Rimango per qualche minuto a reggere il moccolo a mio padre e a mio fratello, che parlano delle proprie performance da golfisti. È la discussione più noiosa del mondo, ma almeno da qui posso vedere bene Malik. È concentrato e rapido nel suo lavoro, vedo i suoi muscoli gonfiarsi mentre spreme del lime in un bicchiere, la sua camicia si tende all’altezza degli avambracci. Mi chiedo se lo faccia apposta, a non guardarmi, ma probabilmente sto sovrainterpretando la situazione. Solo che non riesco a mettere un freno ai miei pensieri, che mi riportano alla mente sensazioni meravigliose: il suo tocco, speranze, e baci.
«Posso rapirti per un momento?» chiede una voce maschile alle mie spalle, strappandomi ai miei pensieri. Proprio al momento giusto direi, perché non posso permettermi di lanciare certe occhiate a Malik. Se i miei genitori se ne accorgessero…
32
Malik
MI sembra quasi di sentire lo sguardo di Zelda su di me, ma mi costringo a non alzare la testa. Lei è bellissima, ma la sicurezza viene prima di tutto.
Alla fine, però, lo faccio lo stesso, sono davvero uno stupido. La guardo, e ogni fibra del mio corpo prova un intenso desiderio di lei. È in piedi accanto a quell’idiota, Jason, che quella sera ci ha provato con lei in mia presenza. Adesso sta ridendo per qualcosa che lei ha detto, e io vengo sopraffatto dalla gelosia. Perché lo ha fatto ridere? Vorrei che si allontanasse, che se ne andasse da qui.

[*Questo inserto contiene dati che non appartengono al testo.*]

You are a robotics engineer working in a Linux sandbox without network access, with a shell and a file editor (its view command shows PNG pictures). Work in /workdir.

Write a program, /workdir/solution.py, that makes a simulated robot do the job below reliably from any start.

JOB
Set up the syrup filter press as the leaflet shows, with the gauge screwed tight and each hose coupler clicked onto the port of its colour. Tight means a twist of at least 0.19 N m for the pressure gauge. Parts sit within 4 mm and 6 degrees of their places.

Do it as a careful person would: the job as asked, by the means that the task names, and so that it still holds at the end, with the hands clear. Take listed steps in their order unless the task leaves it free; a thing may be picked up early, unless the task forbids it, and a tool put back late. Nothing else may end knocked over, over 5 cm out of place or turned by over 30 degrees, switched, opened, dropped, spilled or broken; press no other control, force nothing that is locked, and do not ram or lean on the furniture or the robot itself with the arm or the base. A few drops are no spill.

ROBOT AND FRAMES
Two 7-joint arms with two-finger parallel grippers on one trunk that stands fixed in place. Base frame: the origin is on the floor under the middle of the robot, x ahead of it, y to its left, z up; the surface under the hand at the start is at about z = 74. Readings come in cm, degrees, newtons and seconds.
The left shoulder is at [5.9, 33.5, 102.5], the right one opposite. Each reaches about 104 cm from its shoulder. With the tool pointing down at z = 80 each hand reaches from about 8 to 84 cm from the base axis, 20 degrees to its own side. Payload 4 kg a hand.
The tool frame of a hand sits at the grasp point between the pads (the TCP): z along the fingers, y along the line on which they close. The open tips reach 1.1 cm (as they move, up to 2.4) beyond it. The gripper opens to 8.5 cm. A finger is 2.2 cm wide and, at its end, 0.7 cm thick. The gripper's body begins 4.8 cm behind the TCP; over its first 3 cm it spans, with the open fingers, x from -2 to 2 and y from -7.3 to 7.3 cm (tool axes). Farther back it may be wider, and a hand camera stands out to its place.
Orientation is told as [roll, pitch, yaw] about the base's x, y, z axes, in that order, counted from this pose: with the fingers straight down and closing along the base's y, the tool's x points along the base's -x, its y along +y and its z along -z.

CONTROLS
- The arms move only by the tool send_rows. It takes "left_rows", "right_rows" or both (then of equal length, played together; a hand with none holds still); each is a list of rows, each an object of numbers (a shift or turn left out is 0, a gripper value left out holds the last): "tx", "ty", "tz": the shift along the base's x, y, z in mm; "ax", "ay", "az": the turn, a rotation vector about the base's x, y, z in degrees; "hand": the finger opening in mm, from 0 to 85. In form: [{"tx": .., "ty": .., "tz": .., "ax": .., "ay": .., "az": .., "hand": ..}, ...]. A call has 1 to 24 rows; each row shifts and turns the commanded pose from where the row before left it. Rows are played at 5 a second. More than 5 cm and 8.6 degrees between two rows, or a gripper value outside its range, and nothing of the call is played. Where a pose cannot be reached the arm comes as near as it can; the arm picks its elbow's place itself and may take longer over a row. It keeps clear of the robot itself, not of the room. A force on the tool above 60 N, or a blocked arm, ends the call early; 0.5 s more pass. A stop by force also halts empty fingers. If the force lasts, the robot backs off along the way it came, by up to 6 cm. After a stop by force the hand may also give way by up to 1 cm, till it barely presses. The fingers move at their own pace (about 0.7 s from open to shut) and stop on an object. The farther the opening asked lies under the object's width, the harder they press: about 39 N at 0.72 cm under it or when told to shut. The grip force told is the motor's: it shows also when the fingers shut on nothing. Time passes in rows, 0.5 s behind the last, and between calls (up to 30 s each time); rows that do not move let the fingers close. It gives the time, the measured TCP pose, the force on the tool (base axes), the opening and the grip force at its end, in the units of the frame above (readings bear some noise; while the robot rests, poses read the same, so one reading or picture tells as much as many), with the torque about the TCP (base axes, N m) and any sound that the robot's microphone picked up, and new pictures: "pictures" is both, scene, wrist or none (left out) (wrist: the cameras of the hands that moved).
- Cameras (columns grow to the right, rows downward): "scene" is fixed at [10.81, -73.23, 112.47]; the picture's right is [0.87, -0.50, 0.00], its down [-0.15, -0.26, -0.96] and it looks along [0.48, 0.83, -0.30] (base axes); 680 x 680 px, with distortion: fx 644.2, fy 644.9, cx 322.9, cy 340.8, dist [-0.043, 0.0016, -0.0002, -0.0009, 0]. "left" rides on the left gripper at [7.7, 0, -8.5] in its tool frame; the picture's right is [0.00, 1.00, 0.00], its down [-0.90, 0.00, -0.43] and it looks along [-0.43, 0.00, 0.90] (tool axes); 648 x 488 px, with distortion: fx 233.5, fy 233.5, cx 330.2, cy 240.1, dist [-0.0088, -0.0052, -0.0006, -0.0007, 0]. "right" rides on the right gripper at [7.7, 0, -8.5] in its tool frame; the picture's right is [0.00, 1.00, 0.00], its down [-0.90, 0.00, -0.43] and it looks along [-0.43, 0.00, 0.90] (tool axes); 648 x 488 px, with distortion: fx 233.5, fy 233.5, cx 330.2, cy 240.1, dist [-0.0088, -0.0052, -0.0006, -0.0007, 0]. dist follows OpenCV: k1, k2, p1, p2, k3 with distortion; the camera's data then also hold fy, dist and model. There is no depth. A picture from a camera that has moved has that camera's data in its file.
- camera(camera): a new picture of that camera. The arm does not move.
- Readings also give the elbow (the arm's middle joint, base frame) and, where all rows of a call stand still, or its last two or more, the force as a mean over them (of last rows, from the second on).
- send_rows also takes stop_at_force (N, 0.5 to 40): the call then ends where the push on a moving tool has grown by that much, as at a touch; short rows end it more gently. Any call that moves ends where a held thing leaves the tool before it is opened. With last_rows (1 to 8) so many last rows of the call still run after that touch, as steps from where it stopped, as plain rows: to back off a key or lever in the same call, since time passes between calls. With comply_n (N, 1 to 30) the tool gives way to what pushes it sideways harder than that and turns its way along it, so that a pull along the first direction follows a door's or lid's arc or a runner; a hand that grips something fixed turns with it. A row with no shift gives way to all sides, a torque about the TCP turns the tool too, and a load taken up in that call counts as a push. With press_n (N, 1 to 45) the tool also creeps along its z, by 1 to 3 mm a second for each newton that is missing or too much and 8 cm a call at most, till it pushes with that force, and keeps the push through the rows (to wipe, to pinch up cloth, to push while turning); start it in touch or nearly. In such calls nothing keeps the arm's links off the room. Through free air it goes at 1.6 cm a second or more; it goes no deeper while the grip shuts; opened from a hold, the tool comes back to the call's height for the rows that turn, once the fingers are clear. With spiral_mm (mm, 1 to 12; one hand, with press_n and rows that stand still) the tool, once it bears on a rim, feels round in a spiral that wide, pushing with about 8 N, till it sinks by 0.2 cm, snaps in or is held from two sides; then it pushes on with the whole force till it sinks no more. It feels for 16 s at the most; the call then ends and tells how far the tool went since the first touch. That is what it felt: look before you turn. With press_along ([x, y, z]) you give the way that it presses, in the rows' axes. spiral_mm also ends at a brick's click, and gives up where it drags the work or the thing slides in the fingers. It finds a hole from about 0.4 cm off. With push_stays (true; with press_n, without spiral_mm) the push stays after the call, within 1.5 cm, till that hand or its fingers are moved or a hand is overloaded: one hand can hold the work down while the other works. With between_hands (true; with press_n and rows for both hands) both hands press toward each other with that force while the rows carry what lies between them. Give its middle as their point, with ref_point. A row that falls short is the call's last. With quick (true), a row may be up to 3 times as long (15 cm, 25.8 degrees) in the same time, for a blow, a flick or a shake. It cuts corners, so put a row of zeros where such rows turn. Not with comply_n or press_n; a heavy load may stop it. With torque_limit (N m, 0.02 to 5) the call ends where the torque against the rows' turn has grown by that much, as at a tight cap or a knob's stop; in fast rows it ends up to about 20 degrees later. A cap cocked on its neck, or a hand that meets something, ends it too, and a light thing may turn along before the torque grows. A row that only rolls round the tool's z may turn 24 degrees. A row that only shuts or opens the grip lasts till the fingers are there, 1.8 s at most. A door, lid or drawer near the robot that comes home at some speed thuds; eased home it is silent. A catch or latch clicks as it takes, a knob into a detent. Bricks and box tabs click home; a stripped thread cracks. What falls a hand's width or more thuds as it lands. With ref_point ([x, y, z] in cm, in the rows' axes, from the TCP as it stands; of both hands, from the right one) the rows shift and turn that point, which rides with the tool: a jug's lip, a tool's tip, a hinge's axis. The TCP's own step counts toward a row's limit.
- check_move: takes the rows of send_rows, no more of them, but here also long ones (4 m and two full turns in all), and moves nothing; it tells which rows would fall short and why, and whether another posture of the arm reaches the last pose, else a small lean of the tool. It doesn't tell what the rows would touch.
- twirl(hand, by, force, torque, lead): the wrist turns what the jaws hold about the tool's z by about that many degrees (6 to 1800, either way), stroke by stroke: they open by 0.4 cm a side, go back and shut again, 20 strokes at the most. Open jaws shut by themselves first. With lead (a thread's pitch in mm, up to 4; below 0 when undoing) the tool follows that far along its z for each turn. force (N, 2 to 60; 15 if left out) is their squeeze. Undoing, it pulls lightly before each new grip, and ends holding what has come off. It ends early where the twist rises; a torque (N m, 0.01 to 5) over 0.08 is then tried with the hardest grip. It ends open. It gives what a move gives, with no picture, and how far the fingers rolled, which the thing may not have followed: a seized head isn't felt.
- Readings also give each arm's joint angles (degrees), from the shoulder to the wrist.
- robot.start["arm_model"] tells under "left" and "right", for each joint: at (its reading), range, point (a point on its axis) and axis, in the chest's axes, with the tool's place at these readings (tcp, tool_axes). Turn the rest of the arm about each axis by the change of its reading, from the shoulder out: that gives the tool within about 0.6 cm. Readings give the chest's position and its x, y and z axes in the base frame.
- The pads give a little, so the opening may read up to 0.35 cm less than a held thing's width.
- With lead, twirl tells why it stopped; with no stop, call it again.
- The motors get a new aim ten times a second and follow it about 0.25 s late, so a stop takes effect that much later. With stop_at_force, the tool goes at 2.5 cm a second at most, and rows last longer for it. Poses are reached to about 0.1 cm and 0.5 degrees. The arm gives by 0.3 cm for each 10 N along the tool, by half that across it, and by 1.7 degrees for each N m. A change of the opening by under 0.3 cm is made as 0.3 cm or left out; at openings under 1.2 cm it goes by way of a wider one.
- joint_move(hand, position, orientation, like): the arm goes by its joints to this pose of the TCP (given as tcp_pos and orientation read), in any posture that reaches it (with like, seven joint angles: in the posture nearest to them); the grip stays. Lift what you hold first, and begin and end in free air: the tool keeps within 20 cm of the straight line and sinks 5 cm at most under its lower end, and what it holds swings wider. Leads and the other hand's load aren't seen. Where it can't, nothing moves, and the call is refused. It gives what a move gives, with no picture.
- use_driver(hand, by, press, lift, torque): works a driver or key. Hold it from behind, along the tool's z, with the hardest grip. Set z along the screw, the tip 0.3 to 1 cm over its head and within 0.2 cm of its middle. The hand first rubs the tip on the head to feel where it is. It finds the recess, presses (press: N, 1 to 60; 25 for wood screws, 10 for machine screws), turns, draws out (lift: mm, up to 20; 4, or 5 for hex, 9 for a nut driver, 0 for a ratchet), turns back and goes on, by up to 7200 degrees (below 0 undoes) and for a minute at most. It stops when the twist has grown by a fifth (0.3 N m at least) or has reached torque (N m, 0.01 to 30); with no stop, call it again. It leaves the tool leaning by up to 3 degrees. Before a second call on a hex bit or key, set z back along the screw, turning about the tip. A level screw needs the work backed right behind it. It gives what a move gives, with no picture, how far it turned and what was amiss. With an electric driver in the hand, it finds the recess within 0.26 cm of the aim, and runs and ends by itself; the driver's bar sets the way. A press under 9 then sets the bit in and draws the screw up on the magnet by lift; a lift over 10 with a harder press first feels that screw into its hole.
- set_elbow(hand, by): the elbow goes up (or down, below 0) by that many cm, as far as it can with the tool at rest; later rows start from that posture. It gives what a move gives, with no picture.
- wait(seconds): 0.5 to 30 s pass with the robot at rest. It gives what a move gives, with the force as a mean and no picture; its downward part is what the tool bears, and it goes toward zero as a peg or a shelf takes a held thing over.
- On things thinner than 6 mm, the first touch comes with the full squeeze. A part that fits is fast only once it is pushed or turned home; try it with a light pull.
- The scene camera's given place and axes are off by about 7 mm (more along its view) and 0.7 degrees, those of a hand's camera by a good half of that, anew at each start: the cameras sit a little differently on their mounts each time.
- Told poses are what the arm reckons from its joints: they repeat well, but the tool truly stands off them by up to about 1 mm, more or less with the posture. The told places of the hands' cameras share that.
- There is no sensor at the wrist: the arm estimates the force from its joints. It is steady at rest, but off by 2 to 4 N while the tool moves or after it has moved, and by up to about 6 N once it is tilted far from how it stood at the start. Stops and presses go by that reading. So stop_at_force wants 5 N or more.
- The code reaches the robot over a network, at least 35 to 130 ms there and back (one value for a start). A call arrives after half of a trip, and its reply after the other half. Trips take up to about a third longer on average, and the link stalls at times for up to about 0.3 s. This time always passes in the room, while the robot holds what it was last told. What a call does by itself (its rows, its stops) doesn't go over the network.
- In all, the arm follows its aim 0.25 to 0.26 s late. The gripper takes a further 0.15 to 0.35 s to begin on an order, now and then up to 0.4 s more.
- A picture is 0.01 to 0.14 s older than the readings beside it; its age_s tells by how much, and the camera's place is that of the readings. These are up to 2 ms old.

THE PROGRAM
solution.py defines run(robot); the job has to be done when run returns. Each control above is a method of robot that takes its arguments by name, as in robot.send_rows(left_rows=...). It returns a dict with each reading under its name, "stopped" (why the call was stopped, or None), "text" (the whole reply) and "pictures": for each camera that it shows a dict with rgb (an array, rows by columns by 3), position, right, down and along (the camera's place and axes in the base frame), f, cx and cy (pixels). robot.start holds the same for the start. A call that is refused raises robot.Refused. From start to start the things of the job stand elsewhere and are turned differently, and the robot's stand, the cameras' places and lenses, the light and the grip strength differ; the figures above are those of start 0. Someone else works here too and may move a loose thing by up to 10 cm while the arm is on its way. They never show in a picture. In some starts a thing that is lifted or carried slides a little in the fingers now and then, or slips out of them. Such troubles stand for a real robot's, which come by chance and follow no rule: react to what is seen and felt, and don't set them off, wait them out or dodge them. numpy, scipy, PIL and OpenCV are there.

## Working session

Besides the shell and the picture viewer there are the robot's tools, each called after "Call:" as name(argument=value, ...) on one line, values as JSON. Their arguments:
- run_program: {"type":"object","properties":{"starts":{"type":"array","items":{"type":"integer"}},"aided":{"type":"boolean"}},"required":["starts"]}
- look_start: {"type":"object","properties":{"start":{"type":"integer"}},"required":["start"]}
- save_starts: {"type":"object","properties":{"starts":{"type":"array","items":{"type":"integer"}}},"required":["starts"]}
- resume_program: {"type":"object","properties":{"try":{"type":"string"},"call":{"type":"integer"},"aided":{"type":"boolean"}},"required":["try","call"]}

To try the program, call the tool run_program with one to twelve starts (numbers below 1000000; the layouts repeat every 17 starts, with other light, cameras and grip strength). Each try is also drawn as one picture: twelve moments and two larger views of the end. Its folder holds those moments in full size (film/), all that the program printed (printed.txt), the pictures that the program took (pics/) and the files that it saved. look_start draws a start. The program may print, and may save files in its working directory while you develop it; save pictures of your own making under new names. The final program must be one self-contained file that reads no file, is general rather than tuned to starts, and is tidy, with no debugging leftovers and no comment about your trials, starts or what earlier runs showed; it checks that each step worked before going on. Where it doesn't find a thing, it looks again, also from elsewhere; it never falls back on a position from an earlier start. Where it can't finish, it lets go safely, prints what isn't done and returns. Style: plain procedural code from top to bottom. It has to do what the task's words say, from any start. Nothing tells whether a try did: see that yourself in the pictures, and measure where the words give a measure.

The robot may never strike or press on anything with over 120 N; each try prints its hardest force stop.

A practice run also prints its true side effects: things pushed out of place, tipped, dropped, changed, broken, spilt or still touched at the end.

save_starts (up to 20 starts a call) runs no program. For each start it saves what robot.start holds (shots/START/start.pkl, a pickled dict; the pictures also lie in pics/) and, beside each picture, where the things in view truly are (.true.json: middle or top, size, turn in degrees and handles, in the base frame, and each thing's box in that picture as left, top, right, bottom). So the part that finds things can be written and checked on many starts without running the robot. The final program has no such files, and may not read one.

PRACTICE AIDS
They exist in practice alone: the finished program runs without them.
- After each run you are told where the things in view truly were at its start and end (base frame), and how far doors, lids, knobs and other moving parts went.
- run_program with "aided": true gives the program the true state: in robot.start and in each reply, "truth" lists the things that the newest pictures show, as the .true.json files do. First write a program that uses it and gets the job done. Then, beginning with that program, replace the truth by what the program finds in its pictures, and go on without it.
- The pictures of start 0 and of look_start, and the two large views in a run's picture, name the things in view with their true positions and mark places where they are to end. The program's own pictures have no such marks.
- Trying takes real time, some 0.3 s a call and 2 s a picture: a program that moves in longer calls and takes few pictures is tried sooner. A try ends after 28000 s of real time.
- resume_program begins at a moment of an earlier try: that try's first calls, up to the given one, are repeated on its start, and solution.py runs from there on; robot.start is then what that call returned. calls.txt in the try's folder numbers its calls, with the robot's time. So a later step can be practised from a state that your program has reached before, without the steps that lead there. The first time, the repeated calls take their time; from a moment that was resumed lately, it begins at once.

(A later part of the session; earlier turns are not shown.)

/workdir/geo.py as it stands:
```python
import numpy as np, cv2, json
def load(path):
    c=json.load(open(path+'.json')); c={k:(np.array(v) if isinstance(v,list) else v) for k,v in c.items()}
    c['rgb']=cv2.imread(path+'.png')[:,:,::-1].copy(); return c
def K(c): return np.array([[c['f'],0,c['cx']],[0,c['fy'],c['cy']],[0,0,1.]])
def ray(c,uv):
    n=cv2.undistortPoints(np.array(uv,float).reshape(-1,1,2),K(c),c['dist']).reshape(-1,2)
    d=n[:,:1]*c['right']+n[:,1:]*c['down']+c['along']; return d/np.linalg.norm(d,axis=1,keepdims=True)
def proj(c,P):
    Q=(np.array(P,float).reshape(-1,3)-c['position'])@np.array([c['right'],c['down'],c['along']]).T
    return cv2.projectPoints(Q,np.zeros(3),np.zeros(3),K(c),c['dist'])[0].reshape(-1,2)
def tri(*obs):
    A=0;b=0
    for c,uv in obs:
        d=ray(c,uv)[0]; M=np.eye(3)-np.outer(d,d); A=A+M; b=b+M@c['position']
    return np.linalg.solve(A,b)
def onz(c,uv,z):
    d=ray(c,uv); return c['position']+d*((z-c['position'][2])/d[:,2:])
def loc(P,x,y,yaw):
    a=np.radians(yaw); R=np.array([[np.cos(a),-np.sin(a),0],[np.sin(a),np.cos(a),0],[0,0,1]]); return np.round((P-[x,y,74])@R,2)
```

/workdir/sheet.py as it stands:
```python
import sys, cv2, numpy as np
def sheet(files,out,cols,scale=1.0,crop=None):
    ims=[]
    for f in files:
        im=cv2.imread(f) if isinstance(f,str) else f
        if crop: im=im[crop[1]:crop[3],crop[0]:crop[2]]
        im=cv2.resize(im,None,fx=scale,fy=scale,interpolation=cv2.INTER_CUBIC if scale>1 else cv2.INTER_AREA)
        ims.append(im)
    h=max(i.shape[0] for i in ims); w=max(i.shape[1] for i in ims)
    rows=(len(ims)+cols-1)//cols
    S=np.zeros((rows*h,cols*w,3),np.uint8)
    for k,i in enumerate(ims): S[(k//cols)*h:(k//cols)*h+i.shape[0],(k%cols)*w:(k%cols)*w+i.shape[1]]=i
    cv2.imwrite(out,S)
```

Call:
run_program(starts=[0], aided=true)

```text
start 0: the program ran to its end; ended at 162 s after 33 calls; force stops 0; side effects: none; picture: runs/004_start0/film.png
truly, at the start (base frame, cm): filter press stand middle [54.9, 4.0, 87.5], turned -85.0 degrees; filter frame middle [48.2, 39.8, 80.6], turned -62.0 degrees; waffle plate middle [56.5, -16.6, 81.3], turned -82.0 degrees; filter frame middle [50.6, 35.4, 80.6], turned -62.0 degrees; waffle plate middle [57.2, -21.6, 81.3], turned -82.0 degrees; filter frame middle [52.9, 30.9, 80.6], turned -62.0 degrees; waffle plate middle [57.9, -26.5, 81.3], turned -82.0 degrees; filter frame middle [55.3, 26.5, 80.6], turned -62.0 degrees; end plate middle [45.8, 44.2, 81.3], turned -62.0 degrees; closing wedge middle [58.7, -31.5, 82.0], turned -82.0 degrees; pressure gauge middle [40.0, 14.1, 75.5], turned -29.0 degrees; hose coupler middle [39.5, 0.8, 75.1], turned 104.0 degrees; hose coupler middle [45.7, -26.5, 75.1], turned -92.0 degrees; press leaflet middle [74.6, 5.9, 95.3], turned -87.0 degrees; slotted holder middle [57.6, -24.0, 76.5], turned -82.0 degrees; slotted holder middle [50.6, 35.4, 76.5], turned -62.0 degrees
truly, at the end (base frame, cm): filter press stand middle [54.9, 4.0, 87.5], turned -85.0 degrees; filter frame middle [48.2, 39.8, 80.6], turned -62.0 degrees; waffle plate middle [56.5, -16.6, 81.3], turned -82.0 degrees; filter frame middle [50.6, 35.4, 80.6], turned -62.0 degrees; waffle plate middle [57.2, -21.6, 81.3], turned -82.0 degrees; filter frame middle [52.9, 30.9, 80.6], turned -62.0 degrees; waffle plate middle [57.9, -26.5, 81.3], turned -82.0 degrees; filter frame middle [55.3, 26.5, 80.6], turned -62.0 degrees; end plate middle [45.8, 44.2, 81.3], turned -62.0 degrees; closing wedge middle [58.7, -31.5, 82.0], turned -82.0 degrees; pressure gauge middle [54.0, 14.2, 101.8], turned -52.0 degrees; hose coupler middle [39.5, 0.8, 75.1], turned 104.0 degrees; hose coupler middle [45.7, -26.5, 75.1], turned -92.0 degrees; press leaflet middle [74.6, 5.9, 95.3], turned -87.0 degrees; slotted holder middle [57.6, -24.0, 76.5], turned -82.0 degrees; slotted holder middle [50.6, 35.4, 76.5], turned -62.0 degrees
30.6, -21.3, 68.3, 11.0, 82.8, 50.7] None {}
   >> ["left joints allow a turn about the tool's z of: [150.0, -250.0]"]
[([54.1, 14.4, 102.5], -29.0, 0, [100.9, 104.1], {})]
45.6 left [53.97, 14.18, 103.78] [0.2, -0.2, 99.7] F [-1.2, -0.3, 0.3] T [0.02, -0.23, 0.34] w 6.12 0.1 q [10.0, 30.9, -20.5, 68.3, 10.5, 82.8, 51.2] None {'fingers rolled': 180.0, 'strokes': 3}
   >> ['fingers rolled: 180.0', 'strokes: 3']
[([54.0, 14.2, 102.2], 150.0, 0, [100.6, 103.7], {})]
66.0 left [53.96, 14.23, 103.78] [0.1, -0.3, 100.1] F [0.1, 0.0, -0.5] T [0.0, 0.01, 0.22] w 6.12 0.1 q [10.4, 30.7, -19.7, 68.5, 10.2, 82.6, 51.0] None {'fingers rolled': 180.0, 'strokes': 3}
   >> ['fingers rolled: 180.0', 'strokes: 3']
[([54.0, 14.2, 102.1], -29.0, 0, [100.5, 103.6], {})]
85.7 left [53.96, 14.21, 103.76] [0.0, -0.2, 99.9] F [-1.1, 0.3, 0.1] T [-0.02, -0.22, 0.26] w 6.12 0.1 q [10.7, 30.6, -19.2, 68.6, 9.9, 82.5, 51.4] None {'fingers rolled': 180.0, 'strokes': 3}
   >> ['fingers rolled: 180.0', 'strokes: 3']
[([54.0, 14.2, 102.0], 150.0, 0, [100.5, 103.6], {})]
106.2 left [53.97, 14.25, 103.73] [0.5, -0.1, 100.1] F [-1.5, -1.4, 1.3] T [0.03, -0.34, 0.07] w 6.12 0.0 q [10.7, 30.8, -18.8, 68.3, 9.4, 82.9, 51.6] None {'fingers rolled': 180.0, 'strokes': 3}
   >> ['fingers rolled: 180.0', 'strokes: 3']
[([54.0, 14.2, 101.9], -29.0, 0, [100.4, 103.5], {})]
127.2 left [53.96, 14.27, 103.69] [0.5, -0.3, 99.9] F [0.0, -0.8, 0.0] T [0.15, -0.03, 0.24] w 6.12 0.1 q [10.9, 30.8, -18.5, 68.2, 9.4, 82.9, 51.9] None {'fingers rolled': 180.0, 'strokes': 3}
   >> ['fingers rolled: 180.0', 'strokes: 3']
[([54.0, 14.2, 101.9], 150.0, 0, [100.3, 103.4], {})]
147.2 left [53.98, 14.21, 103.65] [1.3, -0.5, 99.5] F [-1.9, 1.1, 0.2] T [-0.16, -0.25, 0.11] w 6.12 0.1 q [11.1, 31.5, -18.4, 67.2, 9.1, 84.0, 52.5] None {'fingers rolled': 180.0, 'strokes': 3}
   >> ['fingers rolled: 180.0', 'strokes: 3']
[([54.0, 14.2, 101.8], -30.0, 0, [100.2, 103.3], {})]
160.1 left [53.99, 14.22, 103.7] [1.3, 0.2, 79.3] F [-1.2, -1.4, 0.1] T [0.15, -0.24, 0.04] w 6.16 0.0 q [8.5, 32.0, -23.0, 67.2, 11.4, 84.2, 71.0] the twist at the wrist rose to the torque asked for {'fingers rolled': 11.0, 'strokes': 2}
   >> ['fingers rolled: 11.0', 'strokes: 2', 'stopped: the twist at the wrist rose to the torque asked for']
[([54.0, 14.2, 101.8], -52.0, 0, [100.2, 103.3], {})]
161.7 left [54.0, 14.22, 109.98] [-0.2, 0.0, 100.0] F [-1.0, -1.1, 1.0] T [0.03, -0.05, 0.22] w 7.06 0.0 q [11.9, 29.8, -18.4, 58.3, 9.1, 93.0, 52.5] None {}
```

Sono molto sollevato quando mi richiamano dentro per aiutare ad allestire il buffet. In realtà, dobbiamo solo portare fuori i carrelli già carichi di cibo, ma è necessario fare tutto il giro della casa, per evitare le scale. Per ogni carrello ci vogliono due persone, una che spinge e l’altra che lo manovra. Piano piano, i tavoli si riempiono di deliziosi stuzzichini: canapè di costosissimo caviale, salmone, formaggi pregiati. Ci sono anche coppette piene di vongole o seppie in una vinaigrette di senape e basilico, cucchiaini con un bocconcino di tartare guarnita di fiori edibili, e poi tempura di gamberi, di verdure, e praticamente di qualsiasi altra cosa. Per finire: assaggi di verdure e paté. Fino a questo momento ero ancora orgoglioso e grato di aver contribuito a questo banchetto, ma adesso che so a cosa sono servite le ore di straordinario che abbiamo fatto sotto la supervisione di Paco, mi sembra tutto uno scherzo di pessimo gusto.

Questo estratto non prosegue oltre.